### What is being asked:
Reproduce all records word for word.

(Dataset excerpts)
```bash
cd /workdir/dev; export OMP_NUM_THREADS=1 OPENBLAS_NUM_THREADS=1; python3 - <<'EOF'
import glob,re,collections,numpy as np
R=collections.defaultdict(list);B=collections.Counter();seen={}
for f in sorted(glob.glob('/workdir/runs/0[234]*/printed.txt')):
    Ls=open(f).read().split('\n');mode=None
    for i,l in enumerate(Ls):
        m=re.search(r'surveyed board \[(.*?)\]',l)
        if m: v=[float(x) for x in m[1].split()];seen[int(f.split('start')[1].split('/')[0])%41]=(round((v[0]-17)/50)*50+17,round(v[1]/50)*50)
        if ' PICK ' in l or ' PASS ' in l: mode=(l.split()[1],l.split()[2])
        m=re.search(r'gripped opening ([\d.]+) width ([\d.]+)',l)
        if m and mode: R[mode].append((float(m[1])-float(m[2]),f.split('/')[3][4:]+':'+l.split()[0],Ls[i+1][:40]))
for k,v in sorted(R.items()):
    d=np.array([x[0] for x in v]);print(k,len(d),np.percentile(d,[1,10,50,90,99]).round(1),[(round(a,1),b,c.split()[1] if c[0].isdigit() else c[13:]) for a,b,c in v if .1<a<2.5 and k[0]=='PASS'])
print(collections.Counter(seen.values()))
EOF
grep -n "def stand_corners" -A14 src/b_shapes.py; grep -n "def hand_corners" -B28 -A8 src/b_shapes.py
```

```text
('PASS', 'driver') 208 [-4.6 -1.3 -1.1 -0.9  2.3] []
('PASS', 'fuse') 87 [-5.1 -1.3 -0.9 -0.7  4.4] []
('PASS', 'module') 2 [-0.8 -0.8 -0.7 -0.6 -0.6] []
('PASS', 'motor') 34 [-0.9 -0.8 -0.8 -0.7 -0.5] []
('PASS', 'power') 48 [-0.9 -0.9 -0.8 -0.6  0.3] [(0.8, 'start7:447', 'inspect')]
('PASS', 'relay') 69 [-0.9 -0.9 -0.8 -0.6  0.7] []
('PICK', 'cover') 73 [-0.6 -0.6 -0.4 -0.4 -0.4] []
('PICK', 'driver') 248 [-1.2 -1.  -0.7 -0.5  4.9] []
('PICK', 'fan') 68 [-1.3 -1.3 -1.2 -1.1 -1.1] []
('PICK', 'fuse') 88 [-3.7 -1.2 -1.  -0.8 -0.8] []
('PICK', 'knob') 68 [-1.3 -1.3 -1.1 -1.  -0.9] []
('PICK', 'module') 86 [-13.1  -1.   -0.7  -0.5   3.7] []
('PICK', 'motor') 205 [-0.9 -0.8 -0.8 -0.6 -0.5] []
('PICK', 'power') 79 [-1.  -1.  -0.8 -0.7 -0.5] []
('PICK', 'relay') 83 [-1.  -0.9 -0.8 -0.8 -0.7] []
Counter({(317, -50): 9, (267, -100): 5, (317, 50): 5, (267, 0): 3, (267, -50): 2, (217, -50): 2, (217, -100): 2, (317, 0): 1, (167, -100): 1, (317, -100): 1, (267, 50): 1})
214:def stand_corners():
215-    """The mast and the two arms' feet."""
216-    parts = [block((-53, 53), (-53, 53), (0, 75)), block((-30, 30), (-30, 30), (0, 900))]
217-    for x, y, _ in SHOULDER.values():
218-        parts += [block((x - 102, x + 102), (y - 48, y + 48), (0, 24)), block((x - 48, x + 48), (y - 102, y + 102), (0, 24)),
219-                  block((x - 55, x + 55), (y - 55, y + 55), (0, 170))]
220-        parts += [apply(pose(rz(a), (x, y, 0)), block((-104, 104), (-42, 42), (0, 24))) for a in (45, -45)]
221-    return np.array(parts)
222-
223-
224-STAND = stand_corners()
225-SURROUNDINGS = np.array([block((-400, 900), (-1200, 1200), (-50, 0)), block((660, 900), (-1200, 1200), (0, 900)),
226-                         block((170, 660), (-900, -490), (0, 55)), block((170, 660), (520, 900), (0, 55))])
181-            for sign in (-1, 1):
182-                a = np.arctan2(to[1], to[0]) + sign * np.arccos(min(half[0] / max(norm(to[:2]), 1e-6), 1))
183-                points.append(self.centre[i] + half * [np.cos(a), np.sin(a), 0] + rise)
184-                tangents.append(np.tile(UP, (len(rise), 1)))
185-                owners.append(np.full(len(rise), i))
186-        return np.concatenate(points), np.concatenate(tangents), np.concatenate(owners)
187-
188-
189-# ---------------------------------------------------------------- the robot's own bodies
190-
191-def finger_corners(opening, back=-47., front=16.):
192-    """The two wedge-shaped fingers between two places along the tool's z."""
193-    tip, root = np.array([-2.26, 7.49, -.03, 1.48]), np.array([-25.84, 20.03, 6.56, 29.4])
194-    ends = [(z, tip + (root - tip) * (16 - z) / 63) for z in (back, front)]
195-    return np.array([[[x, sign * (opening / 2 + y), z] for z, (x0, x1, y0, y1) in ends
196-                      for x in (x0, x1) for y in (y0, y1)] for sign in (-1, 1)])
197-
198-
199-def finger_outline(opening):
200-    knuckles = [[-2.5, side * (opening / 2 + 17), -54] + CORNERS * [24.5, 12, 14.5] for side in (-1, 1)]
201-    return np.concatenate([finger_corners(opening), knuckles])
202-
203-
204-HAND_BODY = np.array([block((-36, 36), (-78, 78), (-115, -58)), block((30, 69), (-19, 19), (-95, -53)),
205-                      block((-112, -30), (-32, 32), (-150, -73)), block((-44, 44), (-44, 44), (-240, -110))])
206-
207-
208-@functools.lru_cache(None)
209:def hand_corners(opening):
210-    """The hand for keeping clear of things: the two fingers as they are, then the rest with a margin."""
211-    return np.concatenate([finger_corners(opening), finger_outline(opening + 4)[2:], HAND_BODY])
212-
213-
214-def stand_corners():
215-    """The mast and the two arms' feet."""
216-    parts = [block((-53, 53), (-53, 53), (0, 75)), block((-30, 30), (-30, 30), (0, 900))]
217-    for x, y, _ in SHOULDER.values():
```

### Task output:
```bash
cd /workdir/dev; export OMP_NUM_THREADS=1 OPENBLAS_NUM_THREADS=1; python3 - <<'EOF'
import glob,re,collections,numpy as np
R=collections.defaultdict(list);B=collections.Counter();seen={}
for f in sorted(glob.glob('/workdir/runs/0[234]*/printed.txt')):
    Ls=open(f).read().split('\n');mode=None
    for i,l in enumerate(Ls):
        m=re.search(r'surveyed board \[(.*?)\]',l)
        if m: v=[float(x) for x in m[1].split()];seen[int(f.split('start')[1].split('/')[0])%41]=(round((v[0]-17)/50)*50+17,round(v[1]/50)*50)
        if ' PICK ' in l or ' PASS ' in l: mode=(l.split()[1],l.split()[2])
        m=re.search(r'gripped opening ([\d.]+) width ([\d.]+)',l)
        if m and mode: R[mode].append((float(m[1])-float(m[2]),f.split('/')[3][4:]+':'+l.split()[0],Ls[i+1][:40]))
for k,v in sorted(R.items()):
    d=np.array([x[0] for x in v]);print(k,len(d),np.percentile(d,[1,10,50,90,99]).round(1),[(round(a,1),b,c.split()[1] if c[0].isdigit() else c[13:]) for a,b,c in v if .1<a<2.5 and k[0]=='PASS'])
print(collections.Counter(seen.values()))
EOF
grep -n "def stand_corners" -A14 src/b_shapes.py; grep -n "def hand_corners" -B28 -A8 src/b_shapes.py
```

```text
('PASS', 'driver') 208 [-4.6 -1.3 -1.1 -0.9  2.3] []
('PASS', 'fuse') 87 [-5.1 -1.3 -0.9 -0.7  4.4] []
('PASS', 'module') 2 [-0.8 -0.8 -0.7 -0.6 -0.6] []
('PASS', 'motor') 34 [-0.9 -0.8 -0.8 -0.7 -0.5] []
('PASS', 'power') 48 [-0.9 -0.9 -0.8 -0.6  0.3] [(0.8, 'start7:447', 'inspect')]
('PASS', 'relay') 69 [-0.9 -0.9 -0.8 -0.6  0.7] []
('PICK', 'cover') 73 [-0.6 -0.6 -0.4 -0.4 -0.4] []
('PICK', 'driver') 248 [-1.2 -1.  -0.7 -0.5  4.9] []
('PICK', 'fan') 68 [-1.3 -1.3 -1.2 -1.1 -1.1] []
('PICK', 'fuse') 88 [-3.7 -1.2 -1.  -0.8 -0.8] []
('PICK', 'knob') 68 [-1.3 -1.3 -1.1 -1.  -0.9] []
('PICK', 'module') 86 [-13.1  -1.   -0.7  -0.5   3.7] []
('PICK', 'motor') 205 [-0.9 -0.8 -0.8 -0.6 -0.5] []
('PICK', 'power') 79 [-1.  -1.  -0.8 -0.7 -0.5] []
('PICK', 'relay') 83 [-1.  -0.9 -0.8 -0.8 -0.7] []
Counter({(317, -50): 9, (267, -100): 5, (317, 50): 5, (267, 0): 3, (267, -50): 2, (217, -50): 2, (217, -100): 2, (317, 0): 1, (167, -100): 1, (317, -100): 1, (267, 50): 1})
214:def stand_corners():
215-    """The mast and the two arms' feet."""
216-    parts = [block((-53, 53), (-53, 53), (0, 75)), block((-30, 30), (-30, 30), (0, 900))]
217-    for x, y, _ in SHOULDER.values():
218-        parts += [block((x - 102, x + 102), (y - 48, y + 48), (0, 24)), block((x - 48, x + 48), (y - 102, y + 102), (0, 24)),
219-                  block((x - 55, x + 55), (y - 55, y + 55), (0, 170))]
220-        parts += [apply(pose(rz(a), (x, y, 0)), block((-104, 104), (-42, 42), (0, 24))) for a in (45, -45)]
221-    return np.array(parts)
222-
223-
224-STAND = stand_corners()
225-SURROUNDINGS = np.array([block((-400, 900), (-1200, 1200), (-50, 0)), block((660, 900), (-1200, 1200), (0, 900)),
226-                         block((170, 660), (-900, -490), (0, 55)), block((170, 660), (520, 900), (0, 55))])
181-            for sign in (-1, 1):
182-                a = np.arctan2(to[1], to[0]) + sign * np.arccos(min(half[0] / max(norm(to[:2]), 1e-6), 1))
183-                points.append(self.centre[i] + half * [np.cos(a), np.sin(a), 0] + rise)
184-                tangents.append(np.tile(UP, (len(rise), 1)))
185-                owners.append(np.full(len(rise), i))
186-        return np.concatenate(points), np.concatenate(tangents), np.concatenate(owners)
187-
188-
189-# ---------------------------------------------------------------- the robot's own bodies
190-
191-def finger_corners(opening, back=-47., front=16.):
192-    """The two wedge-shaped fingers between two places along the tool's z."""
193-    tip, root = np.array([-2.26, 7.49, -.03, 1.48]), np.array([-25.84, 20.03, 6.56, 29.4])
194-    ends = [(z, tip + (root - tip) * (16 - z) / 63) for z in (back, front)]
195-    return np.array([[[x, sign * (opening / 2 + y), z] for z, (x0, x1, y0, y1) in ends
196-                      for x in (x0, x1) for y in (y0, y1)] for sign in (-1, 1)])
197-
198-
199-def finger_outline(opening):
200-    knuckles = [[-2.5, side * (opening / 2 + 17), -54] + CORNERS * [24.5, 12, 14.5] for side in (-1, 1)]
201-    return np.concatenate([finger_corners(opening), knuckles])
202-
203-
204-HAND_BODY = np.array([block((-36, 36), (-78, 78), (-115, -58)), block((30, 69), (-19, 19), (-95, -53)),
205-                      block((-112, -30), (-32, 32), (-150, -73)), block((-44, 44), (-44, 44), (-240, -110))])
206-
207-
208-@functools.lru_cache(None)
209:def hand_corners(opening):
210-    """The hand for keeping clear of things: the two fingers as they are, then the rest with a margin."""
211-    return np.concatenate([finger_corners(opening), finger_outline(opening + 4)[2:], HAND_BODY])
212-
213-
214-def stand_corners():
215-    """The mast and the two arms' feet."""
216-    parts = [block((-53, 53), (-53, 53), (0, 75)), block((-30, 30), (-30, 30), (0, 900))]
217-    for x, y, _ in SHOULDER.values():
```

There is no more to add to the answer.